Part one dives into a historical analysis of why progress suddenly and exponentially exploded in the 18th Century. It investigates the drivers of technological change, why it happens in waves, and details the different waves we have experienced to date. It not only explains the nature of technological change, but uniquely explores the social, economic and political factors that enable or suppress it.
Part Two of the book then examines the breath of technologies in the current wave, and their impact on the world of work. From advanced robotics through to artificial intelligence, autonomous vehicles and the blockchain, Culey explains how these technologies are converging together to automate the entire global supply chain, creating the potential to replace human labour and human cognitive skills.
Finally, in the book's third and biggest section, the book examines what impact this technological change will have on our business practices, our economy, the nature of work, our society and on our future as a species. It highlights trends that are leading us towards some very dystopian outcomes, from mass unemployment to a totalitarian society of constant surveillance. It also demonstrates why this period may represent the beginning of the end for Homo sapiens.

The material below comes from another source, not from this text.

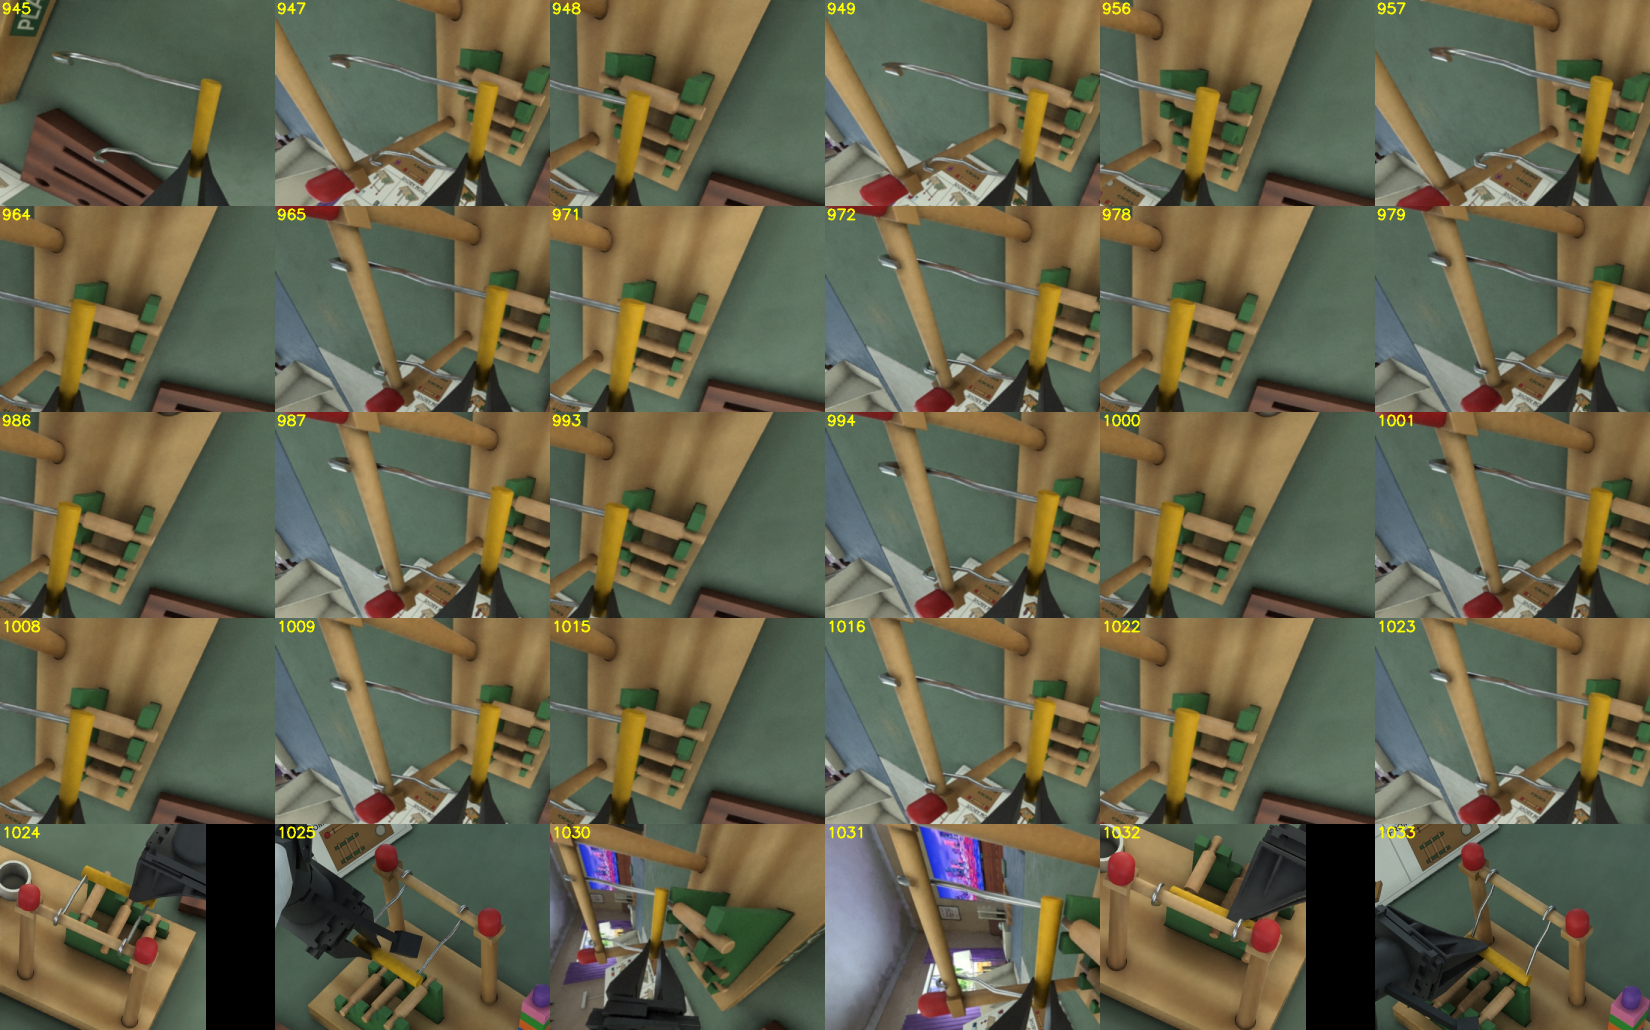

As Klaus Schwab, founder and Executive Chairman of the World Economic Forum, stated; "We stand on the brink of a technological revolution that will fundamentally alter the way we live, work, and relate to one another. In its scale, scope, and complexity, the transformation will be unlike anything humankind has experienced before." Transition Point explains why.
This is a serious piece of work! Took me a while to understand where it was going, but by the end of this really impressive book, you realise that you've just read something that is both timely and important.
It may be a big book, but its easy-to-read style means it isn't a difficult one. The main challenge is that the author covers so much ground - history, politics, societal change, culture, economics, business - it's all in there - and it's all good! This is not some random collection of thoughts; it's a joined-up and cohesive story that describes the historical and theoretical foundations of technological progress in the first part, the extent of the current wave of change in part two, and its implications in the third and largest part of the book.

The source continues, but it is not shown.